Covered events with your loan cover or other payment protection
Involuntary redundancy, accidents or illnesses are the events that you can insure with a typical payment protection policy. You can by a policy that protects both, or you can by a policy that protects just one or the other. It is important to understand why you would consider only covering one event so you get the best protection.
Some people just protect for redundancy because their employers give them benefits for accidents or illnesses. Other people need to buy their own benefits for accidents and prolonged illnesses, but they save on premiums by not protection for redundancy. This is not always a good idea, but it can be in the right situation. If you have a high education or job skills level, you might be able to get work quickly. Perhaps you have savings to help you get through a period unemployment.
Carer cover is a unique protection that some providers include in your policy and sometimes at no extra charge. Consider the advantages of having this protection in your policy before you agree to buy a plan. This cover pays you the monthly benefits if you have to leave your job for a period time to take care of a sick or injured family member. For some, this might be the key benefit you rely on.
Compare independent insurers with financial institutions
The best way to get your best loan cover or payment protection option is to know where to go. Financial institutions are large banks that deal in many finance products.
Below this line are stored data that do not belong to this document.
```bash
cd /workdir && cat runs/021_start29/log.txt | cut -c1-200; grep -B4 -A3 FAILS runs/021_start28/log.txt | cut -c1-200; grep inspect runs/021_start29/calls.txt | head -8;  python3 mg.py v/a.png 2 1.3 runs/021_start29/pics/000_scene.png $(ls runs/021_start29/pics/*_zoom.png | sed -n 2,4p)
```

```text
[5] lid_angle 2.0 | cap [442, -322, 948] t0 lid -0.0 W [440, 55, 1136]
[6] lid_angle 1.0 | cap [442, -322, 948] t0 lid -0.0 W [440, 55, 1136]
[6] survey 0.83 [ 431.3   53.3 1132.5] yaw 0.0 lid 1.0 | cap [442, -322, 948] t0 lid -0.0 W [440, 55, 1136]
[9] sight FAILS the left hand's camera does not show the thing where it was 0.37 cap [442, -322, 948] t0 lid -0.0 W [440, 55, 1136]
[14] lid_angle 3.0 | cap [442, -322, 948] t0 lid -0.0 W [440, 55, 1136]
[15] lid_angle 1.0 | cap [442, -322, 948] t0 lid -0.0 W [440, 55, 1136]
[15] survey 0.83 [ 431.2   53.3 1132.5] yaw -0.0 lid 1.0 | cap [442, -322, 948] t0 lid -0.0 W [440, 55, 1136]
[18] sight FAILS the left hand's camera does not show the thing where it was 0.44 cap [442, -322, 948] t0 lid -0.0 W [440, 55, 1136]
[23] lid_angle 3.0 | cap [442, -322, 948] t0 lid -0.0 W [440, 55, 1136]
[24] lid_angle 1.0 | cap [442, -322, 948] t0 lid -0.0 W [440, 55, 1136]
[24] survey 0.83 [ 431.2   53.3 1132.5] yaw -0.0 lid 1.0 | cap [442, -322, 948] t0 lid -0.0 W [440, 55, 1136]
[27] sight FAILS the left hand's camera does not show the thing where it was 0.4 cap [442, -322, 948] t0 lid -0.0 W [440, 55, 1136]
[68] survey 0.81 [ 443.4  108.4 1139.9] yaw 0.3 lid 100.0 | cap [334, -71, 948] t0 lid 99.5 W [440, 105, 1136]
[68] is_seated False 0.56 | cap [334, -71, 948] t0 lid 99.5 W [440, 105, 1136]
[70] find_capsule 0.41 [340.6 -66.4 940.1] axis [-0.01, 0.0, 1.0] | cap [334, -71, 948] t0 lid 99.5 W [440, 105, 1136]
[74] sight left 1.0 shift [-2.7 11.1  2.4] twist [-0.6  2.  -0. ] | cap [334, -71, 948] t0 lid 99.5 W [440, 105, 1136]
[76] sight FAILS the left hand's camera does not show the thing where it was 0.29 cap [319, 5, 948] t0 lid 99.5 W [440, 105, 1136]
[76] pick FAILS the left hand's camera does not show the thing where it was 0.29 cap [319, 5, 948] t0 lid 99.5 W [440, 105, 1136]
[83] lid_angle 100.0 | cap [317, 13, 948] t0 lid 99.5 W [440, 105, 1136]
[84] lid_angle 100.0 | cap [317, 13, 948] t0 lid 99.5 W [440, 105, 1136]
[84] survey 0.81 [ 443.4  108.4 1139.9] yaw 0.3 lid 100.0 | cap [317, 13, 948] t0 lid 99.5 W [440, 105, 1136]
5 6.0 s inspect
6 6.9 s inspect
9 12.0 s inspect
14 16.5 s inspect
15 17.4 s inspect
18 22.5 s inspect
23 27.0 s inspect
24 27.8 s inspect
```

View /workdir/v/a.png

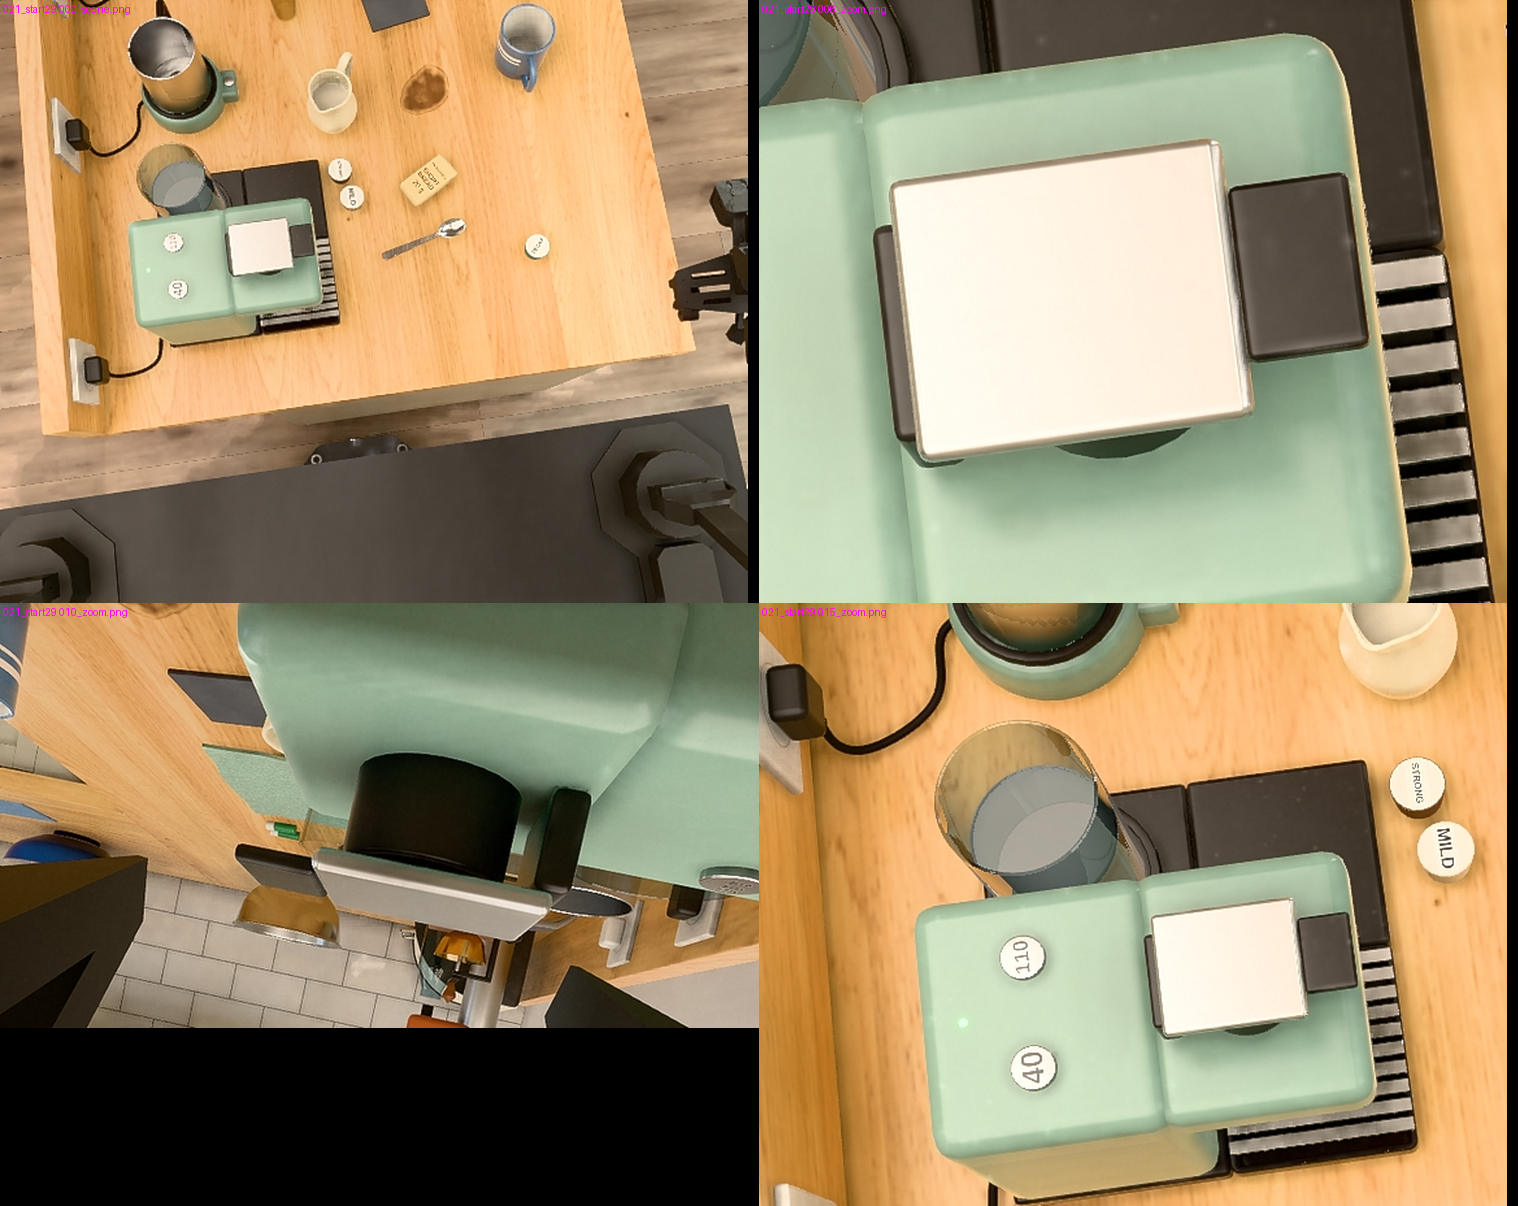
Independent insurance specialists are companies that have expertise in insurance and can be more helpful in your selection and claims processes.
Many consumers are also noticing that they can get much cheaper policies through an independent specialist. In fact, loan cover is generally about ten times more expensive if you get it from a financial institution. Mortgage cover is four times more expensive from a bank, and income payment cover is about five times more costly.
It is not just the price that makes the difference in value. Financial institutions have come under fire in recent years for some of their selling practices. Many would bundle their expensive loan cover and mortgage cover with loans and pressure borrowers into buying them with the loan. Others have used mis-selling tactics by selling policies to people not able to collect benefits.
The shape of payment cover changed in 2005, thanks to a super complaint by Citizen’s Advice, a leading consumer advocate group. The complaint addressed the bundling and mis-selling and it was addressed by the Office of Fair Trading, who, after an initial review, requested that the Competition Commission examine the sector further.
After its review, the Commission issued several recommendations for change in payment protection insurance. One of the resolutions is a seven day waiting period during which lenders cannot sell loan cover to new borrowers. This frees you to explore the market and get a better deal from an independent insurer. The Financial Services Authority fined many high street companies in 2007 that it found guilty of mis-selling. With the better rates and the improved awareness of the market, you have no reason not to consider protecting your family with a good loan cover policy.